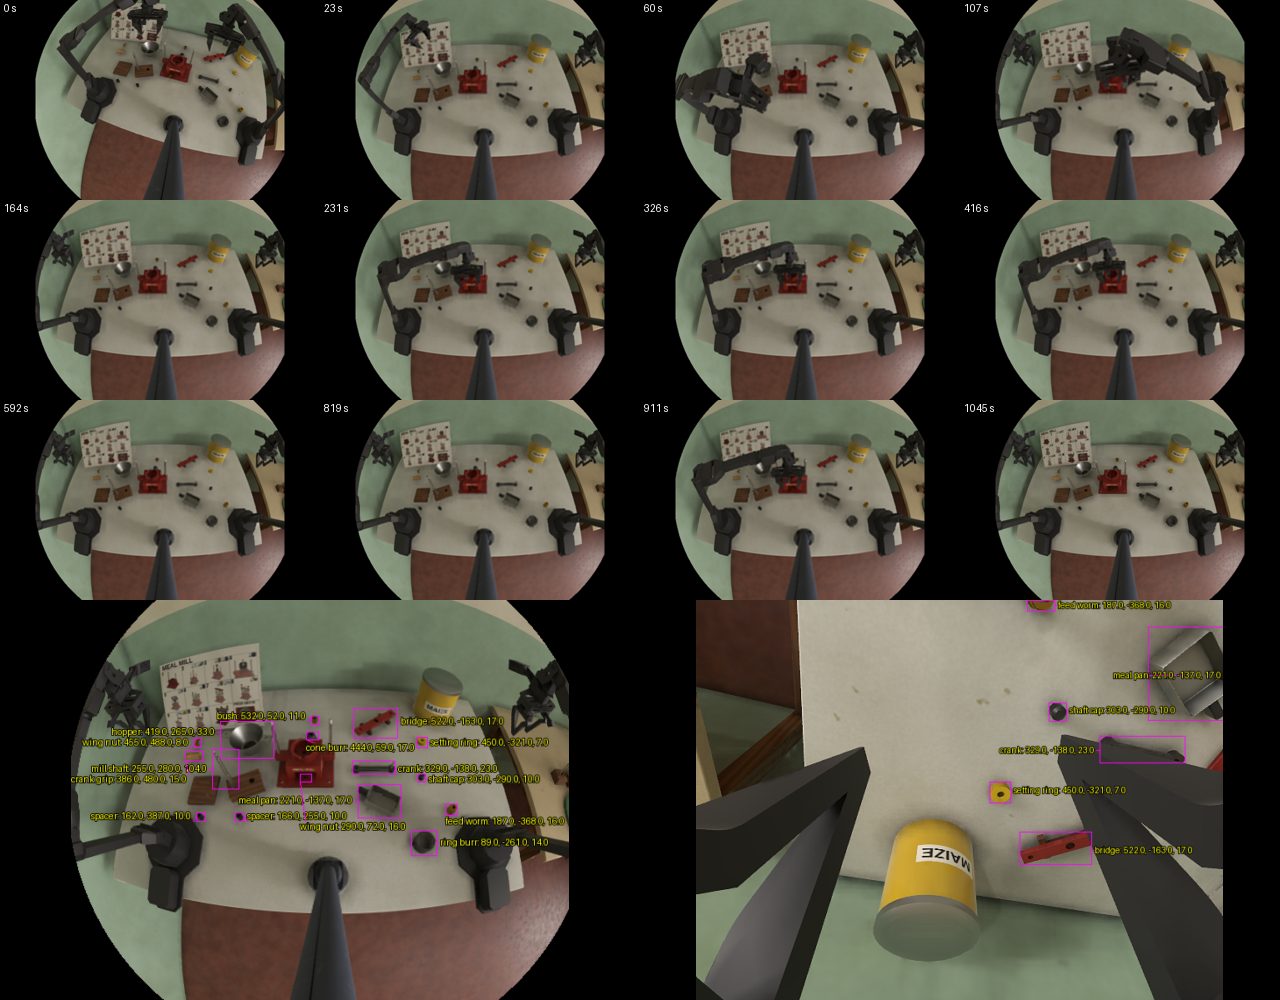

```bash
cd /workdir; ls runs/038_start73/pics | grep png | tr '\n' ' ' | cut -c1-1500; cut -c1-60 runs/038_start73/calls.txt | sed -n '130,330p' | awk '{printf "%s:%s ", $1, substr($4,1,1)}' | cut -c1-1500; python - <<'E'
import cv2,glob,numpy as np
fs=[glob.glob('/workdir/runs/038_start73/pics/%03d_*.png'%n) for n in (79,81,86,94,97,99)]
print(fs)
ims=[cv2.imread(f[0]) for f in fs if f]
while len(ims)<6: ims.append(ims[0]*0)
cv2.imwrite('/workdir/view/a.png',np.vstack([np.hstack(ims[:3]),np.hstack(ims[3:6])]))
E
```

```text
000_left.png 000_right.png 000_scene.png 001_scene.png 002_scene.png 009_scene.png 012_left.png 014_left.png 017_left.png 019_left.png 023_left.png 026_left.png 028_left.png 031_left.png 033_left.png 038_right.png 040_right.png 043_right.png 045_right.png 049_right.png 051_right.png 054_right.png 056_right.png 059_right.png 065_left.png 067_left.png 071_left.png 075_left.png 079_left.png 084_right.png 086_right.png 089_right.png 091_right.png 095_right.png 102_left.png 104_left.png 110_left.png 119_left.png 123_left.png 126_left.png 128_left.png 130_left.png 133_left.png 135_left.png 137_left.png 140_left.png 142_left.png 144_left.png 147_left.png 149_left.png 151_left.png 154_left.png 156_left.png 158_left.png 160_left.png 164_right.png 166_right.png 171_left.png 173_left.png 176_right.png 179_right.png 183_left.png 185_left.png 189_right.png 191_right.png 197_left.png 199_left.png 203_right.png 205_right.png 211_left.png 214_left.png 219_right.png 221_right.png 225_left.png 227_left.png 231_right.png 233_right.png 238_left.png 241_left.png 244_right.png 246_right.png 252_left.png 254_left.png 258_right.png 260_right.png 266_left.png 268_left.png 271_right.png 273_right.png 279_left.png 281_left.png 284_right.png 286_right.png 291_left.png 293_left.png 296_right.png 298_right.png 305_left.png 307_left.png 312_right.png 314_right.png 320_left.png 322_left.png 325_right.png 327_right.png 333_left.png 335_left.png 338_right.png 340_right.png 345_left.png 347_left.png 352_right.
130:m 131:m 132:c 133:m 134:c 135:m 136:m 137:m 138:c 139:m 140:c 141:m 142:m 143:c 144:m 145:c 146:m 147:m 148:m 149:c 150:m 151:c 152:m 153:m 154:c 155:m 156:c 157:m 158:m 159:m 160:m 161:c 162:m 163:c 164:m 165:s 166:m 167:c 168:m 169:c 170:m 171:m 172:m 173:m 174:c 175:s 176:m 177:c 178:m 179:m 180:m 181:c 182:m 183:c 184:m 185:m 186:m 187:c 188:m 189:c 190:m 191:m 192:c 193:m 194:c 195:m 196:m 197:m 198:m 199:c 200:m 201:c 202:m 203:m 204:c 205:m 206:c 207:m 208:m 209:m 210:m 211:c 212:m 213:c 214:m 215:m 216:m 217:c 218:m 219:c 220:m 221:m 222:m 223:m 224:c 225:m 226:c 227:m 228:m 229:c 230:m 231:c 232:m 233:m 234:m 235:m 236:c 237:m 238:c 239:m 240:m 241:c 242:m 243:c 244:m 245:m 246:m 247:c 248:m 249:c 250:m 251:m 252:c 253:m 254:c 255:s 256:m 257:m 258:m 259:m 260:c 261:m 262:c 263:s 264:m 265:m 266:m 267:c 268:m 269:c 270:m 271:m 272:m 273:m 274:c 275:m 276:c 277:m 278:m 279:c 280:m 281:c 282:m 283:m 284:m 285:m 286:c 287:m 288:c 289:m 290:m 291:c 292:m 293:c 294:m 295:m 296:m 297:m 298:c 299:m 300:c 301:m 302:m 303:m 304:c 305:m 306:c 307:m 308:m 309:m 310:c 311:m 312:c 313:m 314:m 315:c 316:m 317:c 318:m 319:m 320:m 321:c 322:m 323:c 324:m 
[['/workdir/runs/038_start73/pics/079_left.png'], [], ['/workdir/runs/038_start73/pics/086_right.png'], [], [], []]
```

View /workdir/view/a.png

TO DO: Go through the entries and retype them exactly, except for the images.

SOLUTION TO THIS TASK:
```bash
cd /workdir; ls runs/038_start73/pics | grep png | tr '\n' ' ' | cut -c1-1500; cut -c1-60 runs/038_start73/calls.txt | sed -n '130,330p' | awk '{printf "%s:%s ", $1, substr($4,1,1)}' | cut -c1-1500; python - <<'E'
import cv2,glob,numpy as np
fs=[glob.glob('/workdir/runs/038_start73/pics/%03d_*.png'%n) for n in (79,81,86,94,97,99)]
print(fs)
ims=[cv2.imread(f[0]) for f in fs if f]
while len(ims)<6: ims.append(ims[0]*0)
cv2.imwrite('/workdir/view/a.png',np.vstack([np.hstack(ims[:3]),np.hstack(ims[3:6])]))
E
```

```text
000_left.png 000_right.png 000_scene.png 001_scene.png 002_scene.png 009_scene.png 012_left.png 014_left.png 017_left.png 019_left.png 023_left.png 026_left.png 028_left.png 031_left.png 033_left.png 038_right.png 040_right.png 043_right.png 045_right.png 049_right.png 051_right.png 054_right.png 056_right.png 059_right.png 065_left.png 067_left.png 071_left.png 075_left.png 079_left.png 084_right.png 086_right.png 089_right.png 091_right.png 095_right.png 102_left.png 104_left.png 110_left.png 119_left.png 123_left.png 126_left.png 128_left.png 130_left.png 133_left.png 135_left.png 137_left.png 140_left.png 142_left.png 144_left.png 147_left.png 149_left.png 151_left.png 154_left.png 156_left.png 158_left.png 160_left.png 164_right.png 166_right.png 171_left.png 173_left.png 176_right.png 179_right.png 183_left.png 185_left.png 189_right.png 191_right.png 197_left.png 199_left.png 203_right.png 205_right.png 211_left.png 214_left.png 219_right.png 221_right.png 225_left.png 227_left.png 231_right.png 233_right.png 238_left.png 241_left.png 244_right.png 246_right.png 252_left.png 254_left.png 258_right.png 260_right.png 266_left.png 268_left.png 271_right.png 273_right.png 279_left.png 281_left.png 284_right.png 286_right.png 291_left.png 293_left.png 296_right.png 298_right.png 305_left.png 307_left.png 312_right.png 314_right.png 320_left.png 322_left.png 325_right.png 327_right.png 333_left.png 335_left.png 338_right.png 340_right.png 345_left.png 347_left.png 352_right.
130:m 131:m 132:c 133:m 134:c 135:m 136:m 137:m 138:c 139:m 140:c 141:m 142:m 143:c 144:m 145:c 146:m 147:m 148:m 149:c 150:m 151:c 152:m 153:m 154:c 155:m 156:c 157:m 158:m 159:m 160:m 161:c 162:m 163:c 164:m 165:s 166:m 167:c 168:m 169:c 170:m 171:m 172:m 173:m 174:c 175:s 176:m 177:c 178:m 179:m 180:m 181:c 182:m 183:c 184:m 185:m 186:m 187:c 188:m 189:c 190:m 191:m 192:c 193:m 194:c 195:m 196:m 197:m 198:m 199:c 200:m 201:c 202:m 203:m 204:c 205:m 206:c 207:m 208:m 209:m 210:m 211:c 212:m 213:c 214:m 215:m 216:m 217:c 218:m 219:c 220:m 221:m 222:m 223:m 224:c 225:m 226:c 227:m 228:m 229:c 230:m 231:c 232:m 233:m 234:m 235:m 236:c 237:m 238:c 239:m 240:m 241:c 242:m 243:c 244:m 245:m 246:m 247:c 248:m 249:c 250:m 251:m 252:c 253:m 254:c 255:s 256:m 257:m 258:m 259:m 260:c 261:m 262:c 263:s 264:m 265:m 266:m 267:c 268:m 269:c 270:m 271:m 272:m 273:m 274:c 275:m 276:c 277:m 278:m 279:c 280:m 281:c 282:m 283:m 284:m 285:m 286:c 287:m 288:c 289:m 290:m 291:c 292:m 293:c 294:m 295:m 296:m 297:m 298:c 299:m 300:c 301:m 302:m 303:m 304:c 305:m 306:c 307:m 308:m 309:m 310:c 311:m 312:c 313:m 314:m 315:c 316:m 317:c 318:m 319:m 320:m 321:c 322:m 323:c 324:m 
[['/workdir/runs/038_start73/pics/079_left.png'], [], ['/workdir/runs/038_start73/pics/086_right.png'], [], [], []]
```

View /workdir/view/a.png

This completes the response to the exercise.